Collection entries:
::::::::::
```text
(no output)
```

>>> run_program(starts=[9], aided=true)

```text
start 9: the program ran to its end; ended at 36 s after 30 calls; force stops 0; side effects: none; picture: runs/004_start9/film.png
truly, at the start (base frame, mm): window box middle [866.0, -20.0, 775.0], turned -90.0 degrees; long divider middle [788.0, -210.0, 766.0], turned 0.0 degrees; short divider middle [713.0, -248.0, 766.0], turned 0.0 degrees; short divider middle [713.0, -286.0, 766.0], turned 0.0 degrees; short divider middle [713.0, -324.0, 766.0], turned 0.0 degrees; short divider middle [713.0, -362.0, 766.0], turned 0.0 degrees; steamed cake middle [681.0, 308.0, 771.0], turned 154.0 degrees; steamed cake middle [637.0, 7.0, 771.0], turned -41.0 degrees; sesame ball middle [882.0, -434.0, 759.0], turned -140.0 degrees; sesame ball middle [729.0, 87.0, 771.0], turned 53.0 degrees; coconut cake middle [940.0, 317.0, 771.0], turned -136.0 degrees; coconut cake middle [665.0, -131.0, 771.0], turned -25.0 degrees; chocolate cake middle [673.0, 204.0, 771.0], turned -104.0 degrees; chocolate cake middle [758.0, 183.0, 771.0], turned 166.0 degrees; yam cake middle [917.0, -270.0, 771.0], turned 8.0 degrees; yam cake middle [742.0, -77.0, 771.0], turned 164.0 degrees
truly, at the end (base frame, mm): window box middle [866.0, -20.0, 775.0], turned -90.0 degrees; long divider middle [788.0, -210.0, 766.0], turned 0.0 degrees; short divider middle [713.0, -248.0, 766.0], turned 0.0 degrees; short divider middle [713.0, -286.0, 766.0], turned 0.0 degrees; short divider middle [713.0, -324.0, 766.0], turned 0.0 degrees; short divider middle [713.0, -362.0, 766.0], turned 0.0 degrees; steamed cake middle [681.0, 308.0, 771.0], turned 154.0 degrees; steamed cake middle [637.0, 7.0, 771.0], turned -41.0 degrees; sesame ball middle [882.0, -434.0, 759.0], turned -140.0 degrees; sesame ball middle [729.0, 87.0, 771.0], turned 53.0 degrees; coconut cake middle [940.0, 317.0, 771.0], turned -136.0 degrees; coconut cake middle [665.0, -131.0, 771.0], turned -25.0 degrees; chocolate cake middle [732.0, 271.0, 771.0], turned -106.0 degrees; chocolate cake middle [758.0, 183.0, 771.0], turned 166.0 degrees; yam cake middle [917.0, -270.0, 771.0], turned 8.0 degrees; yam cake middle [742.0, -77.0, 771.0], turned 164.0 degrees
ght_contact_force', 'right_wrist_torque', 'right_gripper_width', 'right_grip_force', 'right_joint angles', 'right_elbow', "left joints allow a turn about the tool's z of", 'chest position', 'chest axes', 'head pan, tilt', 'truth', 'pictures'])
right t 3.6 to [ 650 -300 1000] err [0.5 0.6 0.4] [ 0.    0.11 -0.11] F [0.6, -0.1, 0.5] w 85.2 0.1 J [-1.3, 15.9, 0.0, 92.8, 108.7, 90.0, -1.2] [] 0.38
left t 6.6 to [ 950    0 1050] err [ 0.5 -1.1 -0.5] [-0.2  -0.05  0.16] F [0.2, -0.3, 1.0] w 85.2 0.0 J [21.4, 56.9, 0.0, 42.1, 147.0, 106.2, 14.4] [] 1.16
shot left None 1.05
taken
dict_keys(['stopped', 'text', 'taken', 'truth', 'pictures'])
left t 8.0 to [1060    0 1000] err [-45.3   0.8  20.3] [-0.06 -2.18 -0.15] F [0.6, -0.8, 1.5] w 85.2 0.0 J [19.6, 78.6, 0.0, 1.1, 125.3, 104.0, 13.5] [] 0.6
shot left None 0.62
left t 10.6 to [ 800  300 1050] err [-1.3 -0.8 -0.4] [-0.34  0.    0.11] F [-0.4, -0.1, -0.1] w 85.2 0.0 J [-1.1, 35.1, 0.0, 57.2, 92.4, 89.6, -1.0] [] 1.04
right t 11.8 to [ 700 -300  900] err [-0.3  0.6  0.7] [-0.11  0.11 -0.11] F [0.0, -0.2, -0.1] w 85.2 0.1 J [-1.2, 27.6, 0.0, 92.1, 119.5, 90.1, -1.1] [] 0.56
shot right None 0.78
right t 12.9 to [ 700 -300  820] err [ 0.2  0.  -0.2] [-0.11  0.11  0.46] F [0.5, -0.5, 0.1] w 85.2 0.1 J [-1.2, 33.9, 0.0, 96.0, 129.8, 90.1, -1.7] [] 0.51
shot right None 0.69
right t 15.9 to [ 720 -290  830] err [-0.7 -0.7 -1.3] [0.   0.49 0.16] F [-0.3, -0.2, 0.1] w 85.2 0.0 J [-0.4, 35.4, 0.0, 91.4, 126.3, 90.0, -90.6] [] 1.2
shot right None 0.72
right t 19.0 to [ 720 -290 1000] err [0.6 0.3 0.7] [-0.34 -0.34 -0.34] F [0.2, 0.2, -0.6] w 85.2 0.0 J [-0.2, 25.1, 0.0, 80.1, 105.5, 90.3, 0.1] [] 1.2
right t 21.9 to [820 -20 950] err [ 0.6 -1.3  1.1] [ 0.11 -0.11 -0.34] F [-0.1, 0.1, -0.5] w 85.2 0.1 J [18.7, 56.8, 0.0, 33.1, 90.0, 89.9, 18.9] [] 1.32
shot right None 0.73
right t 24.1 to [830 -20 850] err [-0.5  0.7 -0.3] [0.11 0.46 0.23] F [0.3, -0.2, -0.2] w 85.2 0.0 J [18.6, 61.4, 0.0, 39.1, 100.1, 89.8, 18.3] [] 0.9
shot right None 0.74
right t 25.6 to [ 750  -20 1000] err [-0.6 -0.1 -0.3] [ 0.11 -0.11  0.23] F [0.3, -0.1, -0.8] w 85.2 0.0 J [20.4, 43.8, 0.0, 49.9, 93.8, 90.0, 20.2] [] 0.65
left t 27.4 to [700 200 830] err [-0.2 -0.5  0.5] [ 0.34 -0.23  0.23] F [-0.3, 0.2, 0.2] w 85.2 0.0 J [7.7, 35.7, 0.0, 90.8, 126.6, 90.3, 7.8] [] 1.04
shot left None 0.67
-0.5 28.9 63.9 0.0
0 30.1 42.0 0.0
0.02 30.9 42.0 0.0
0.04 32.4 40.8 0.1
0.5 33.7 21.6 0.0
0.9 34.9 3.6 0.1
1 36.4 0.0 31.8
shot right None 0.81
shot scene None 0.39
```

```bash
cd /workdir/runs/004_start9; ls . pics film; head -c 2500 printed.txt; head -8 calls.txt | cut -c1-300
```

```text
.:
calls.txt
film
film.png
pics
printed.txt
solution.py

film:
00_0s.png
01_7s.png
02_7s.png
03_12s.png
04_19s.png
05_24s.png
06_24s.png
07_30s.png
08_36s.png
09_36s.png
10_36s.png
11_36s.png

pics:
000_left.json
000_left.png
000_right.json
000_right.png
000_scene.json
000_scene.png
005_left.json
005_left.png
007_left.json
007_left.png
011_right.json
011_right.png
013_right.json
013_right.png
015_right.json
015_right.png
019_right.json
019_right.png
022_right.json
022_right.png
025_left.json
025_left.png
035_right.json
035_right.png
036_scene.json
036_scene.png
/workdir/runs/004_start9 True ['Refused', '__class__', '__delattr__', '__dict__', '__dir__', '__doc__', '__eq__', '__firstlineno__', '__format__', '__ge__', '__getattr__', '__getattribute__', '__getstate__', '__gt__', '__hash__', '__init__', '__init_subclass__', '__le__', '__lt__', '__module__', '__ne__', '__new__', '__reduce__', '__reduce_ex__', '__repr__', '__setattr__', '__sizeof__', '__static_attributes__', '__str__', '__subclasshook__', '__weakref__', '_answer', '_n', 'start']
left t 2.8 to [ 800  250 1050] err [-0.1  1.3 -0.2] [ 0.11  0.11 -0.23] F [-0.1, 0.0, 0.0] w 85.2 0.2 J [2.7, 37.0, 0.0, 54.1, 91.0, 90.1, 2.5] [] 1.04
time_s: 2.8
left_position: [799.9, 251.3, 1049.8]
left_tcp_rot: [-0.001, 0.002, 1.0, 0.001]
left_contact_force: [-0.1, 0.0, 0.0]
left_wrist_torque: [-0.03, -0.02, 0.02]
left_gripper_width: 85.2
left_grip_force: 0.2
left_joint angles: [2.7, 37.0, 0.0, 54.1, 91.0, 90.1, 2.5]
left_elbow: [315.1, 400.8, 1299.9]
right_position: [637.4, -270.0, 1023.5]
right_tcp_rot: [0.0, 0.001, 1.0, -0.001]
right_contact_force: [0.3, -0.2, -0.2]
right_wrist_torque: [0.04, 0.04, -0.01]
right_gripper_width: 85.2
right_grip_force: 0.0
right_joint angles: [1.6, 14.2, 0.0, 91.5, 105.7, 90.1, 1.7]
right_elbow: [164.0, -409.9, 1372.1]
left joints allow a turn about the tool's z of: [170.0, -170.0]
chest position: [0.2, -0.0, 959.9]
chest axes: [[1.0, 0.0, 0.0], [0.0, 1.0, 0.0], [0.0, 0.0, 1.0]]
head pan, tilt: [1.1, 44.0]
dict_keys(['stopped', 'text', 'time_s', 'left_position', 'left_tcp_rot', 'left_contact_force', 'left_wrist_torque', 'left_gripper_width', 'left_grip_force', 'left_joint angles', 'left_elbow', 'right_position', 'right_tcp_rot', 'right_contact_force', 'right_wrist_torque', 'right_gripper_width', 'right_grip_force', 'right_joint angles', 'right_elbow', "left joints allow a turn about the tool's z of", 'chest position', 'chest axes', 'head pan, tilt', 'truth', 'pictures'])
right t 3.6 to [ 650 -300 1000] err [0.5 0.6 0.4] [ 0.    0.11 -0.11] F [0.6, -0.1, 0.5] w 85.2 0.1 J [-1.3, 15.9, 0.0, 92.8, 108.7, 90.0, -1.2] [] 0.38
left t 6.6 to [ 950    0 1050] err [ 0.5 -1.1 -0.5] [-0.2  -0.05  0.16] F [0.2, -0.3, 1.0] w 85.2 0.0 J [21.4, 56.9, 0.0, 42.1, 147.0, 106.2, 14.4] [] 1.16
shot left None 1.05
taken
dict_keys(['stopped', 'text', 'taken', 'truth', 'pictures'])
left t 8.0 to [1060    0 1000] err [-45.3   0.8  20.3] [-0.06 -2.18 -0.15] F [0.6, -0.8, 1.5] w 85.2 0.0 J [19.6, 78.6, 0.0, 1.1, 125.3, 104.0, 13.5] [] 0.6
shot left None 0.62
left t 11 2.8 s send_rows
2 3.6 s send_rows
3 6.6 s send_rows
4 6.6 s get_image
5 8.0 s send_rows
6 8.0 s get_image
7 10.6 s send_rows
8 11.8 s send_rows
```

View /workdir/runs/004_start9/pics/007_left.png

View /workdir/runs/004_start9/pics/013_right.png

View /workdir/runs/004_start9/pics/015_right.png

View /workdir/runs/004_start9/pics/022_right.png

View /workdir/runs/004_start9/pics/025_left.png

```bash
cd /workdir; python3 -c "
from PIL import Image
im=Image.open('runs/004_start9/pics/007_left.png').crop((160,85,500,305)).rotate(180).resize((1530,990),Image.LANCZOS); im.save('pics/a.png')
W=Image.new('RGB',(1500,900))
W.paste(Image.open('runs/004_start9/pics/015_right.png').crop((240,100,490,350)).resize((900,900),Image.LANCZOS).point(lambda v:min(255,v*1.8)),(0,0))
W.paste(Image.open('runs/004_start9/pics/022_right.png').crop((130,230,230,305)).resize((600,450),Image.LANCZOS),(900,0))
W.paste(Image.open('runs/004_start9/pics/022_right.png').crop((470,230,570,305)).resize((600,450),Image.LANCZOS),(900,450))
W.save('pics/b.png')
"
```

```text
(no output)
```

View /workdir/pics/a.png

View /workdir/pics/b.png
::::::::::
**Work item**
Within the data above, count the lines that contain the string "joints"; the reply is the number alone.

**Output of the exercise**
3